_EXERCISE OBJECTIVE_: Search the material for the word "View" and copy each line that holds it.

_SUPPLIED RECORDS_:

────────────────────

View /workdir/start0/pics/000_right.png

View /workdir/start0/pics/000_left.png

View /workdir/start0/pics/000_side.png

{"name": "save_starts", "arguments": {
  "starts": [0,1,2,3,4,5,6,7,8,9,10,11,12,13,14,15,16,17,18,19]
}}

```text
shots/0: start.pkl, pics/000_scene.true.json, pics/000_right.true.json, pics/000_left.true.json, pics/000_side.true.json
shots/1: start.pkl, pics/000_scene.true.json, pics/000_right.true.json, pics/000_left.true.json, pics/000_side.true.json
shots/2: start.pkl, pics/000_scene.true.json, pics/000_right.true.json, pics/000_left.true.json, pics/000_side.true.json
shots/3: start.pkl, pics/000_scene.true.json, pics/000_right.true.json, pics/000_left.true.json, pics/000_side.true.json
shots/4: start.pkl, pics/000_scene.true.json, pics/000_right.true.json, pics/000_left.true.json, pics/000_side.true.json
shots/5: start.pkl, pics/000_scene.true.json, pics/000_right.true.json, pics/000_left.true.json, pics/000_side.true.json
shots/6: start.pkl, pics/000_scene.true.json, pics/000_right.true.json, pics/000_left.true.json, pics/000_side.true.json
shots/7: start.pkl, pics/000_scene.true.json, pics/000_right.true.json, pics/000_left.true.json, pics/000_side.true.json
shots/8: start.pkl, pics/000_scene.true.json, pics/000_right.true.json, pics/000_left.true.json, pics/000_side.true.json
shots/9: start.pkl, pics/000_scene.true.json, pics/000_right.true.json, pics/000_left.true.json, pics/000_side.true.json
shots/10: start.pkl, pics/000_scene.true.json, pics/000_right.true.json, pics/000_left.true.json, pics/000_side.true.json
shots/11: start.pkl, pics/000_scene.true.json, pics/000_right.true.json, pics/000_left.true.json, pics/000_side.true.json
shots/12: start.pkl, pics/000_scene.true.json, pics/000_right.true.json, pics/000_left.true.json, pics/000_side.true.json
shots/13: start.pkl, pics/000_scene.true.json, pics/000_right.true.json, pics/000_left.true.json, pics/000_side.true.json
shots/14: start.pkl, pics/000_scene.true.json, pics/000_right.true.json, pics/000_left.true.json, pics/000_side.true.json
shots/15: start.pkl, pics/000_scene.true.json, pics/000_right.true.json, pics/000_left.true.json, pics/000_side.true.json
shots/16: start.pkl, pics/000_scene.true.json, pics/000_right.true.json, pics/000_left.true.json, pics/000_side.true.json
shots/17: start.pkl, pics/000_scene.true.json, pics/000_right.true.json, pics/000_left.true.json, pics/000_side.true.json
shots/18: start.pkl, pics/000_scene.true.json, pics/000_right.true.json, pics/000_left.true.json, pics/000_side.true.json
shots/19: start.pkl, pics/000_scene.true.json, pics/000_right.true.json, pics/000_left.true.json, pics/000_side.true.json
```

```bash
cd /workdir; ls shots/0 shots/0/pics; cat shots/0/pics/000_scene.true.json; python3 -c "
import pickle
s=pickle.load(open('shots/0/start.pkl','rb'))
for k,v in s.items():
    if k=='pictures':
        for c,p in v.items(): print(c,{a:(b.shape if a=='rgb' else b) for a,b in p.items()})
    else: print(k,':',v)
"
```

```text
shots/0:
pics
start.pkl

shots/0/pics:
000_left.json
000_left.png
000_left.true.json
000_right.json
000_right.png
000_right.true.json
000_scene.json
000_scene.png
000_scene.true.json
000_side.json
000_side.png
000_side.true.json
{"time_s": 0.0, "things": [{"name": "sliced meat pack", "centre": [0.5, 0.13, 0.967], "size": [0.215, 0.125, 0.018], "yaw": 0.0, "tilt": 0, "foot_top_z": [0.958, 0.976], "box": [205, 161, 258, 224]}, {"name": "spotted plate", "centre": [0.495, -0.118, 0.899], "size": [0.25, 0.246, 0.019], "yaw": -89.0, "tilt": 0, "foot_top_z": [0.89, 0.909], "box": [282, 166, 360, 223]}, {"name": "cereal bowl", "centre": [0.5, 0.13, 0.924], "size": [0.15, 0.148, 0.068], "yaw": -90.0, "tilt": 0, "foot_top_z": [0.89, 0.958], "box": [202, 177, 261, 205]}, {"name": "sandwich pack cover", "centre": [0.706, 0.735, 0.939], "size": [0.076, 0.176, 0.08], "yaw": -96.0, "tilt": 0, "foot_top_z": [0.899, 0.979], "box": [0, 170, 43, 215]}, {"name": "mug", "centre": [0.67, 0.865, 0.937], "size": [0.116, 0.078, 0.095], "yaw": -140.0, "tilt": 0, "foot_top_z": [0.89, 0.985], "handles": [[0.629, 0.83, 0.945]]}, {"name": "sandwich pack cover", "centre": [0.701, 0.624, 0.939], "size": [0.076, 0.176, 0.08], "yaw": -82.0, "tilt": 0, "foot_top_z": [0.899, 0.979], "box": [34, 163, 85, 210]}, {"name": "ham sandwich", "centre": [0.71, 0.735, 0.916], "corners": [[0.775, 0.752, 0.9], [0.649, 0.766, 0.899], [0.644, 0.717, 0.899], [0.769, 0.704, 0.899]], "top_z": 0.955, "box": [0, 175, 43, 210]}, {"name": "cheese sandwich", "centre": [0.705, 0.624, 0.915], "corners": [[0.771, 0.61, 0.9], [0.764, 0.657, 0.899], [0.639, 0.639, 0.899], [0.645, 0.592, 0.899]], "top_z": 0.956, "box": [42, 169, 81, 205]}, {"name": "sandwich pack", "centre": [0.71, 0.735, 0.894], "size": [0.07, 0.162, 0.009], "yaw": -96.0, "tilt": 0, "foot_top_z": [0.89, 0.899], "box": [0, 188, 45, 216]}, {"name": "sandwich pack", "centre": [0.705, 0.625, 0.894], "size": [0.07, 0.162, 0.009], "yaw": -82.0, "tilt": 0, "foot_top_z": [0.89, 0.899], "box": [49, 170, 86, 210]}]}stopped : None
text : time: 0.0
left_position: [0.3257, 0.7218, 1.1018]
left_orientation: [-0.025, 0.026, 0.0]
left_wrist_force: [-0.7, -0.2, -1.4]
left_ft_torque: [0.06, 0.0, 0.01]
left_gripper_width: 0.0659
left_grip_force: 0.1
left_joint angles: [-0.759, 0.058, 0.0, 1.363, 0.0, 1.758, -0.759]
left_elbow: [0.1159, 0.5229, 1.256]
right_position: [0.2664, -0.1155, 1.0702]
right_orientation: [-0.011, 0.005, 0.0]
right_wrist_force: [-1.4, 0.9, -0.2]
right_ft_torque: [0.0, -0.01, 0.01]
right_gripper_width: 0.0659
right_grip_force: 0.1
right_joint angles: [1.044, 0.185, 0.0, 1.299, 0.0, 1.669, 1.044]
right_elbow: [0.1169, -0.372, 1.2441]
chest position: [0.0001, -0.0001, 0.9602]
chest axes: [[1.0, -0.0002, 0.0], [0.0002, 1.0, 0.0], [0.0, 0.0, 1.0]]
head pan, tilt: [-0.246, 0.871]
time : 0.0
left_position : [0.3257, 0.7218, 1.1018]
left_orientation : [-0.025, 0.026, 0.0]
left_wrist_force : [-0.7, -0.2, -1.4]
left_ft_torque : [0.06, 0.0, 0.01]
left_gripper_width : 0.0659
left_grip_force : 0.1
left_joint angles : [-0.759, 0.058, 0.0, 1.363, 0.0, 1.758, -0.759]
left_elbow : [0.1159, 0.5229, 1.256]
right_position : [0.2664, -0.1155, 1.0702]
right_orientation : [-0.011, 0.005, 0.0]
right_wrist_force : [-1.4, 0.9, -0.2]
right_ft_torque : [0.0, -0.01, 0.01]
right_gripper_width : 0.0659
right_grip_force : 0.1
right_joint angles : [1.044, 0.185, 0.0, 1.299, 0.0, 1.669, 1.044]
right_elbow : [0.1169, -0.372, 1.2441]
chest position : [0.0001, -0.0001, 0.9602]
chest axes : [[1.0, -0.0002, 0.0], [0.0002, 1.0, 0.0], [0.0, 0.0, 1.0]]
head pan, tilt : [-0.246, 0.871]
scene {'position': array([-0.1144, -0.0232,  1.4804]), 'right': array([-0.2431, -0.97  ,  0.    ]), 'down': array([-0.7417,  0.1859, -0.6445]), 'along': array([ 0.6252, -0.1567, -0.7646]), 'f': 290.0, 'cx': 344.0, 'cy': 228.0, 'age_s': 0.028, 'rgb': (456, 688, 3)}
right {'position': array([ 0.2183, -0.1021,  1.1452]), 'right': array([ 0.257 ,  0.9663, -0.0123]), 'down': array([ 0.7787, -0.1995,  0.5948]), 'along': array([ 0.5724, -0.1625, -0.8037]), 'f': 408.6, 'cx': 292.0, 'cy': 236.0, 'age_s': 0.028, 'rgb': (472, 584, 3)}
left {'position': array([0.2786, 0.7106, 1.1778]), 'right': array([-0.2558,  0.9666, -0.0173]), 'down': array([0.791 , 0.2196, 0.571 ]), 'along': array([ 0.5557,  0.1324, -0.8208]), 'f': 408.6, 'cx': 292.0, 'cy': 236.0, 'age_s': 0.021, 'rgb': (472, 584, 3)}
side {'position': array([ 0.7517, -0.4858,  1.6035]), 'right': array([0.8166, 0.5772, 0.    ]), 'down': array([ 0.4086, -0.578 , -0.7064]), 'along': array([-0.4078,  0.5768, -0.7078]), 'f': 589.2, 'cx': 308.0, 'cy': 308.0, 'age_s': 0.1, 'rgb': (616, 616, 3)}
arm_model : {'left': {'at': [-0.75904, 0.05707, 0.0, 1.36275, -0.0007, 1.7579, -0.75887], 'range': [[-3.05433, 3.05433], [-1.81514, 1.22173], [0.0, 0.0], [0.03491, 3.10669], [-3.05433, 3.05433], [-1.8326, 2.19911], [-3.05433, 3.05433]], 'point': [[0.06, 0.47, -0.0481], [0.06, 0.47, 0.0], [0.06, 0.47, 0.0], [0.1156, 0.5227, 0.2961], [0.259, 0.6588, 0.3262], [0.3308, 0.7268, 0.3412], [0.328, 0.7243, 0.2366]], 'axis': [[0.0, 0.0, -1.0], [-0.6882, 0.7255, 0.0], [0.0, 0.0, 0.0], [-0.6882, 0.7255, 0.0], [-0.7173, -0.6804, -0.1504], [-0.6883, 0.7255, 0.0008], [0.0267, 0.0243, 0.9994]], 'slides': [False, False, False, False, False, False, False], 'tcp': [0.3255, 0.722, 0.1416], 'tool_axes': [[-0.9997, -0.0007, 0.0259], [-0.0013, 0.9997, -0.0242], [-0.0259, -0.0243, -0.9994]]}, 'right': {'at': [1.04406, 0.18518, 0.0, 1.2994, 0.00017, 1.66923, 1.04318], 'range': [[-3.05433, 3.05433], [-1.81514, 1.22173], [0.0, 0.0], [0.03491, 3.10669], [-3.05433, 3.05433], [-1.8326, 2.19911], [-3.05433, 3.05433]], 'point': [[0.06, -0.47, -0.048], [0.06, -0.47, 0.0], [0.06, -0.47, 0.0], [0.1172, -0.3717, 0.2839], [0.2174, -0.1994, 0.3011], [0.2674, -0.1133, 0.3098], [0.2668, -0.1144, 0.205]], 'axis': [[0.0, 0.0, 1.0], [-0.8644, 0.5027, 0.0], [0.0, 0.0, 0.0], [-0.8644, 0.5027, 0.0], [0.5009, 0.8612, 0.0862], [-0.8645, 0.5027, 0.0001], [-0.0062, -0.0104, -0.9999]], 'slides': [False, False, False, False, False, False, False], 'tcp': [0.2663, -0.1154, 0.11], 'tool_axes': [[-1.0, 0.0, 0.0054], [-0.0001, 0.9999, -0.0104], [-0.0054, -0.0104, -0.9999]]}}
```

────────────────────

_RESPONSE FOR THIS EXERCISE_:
View /workdir/start0/pics/000_right.png
View /workdir/start0/pics/000_left.png
View /workdir/start0/pics/000_side.png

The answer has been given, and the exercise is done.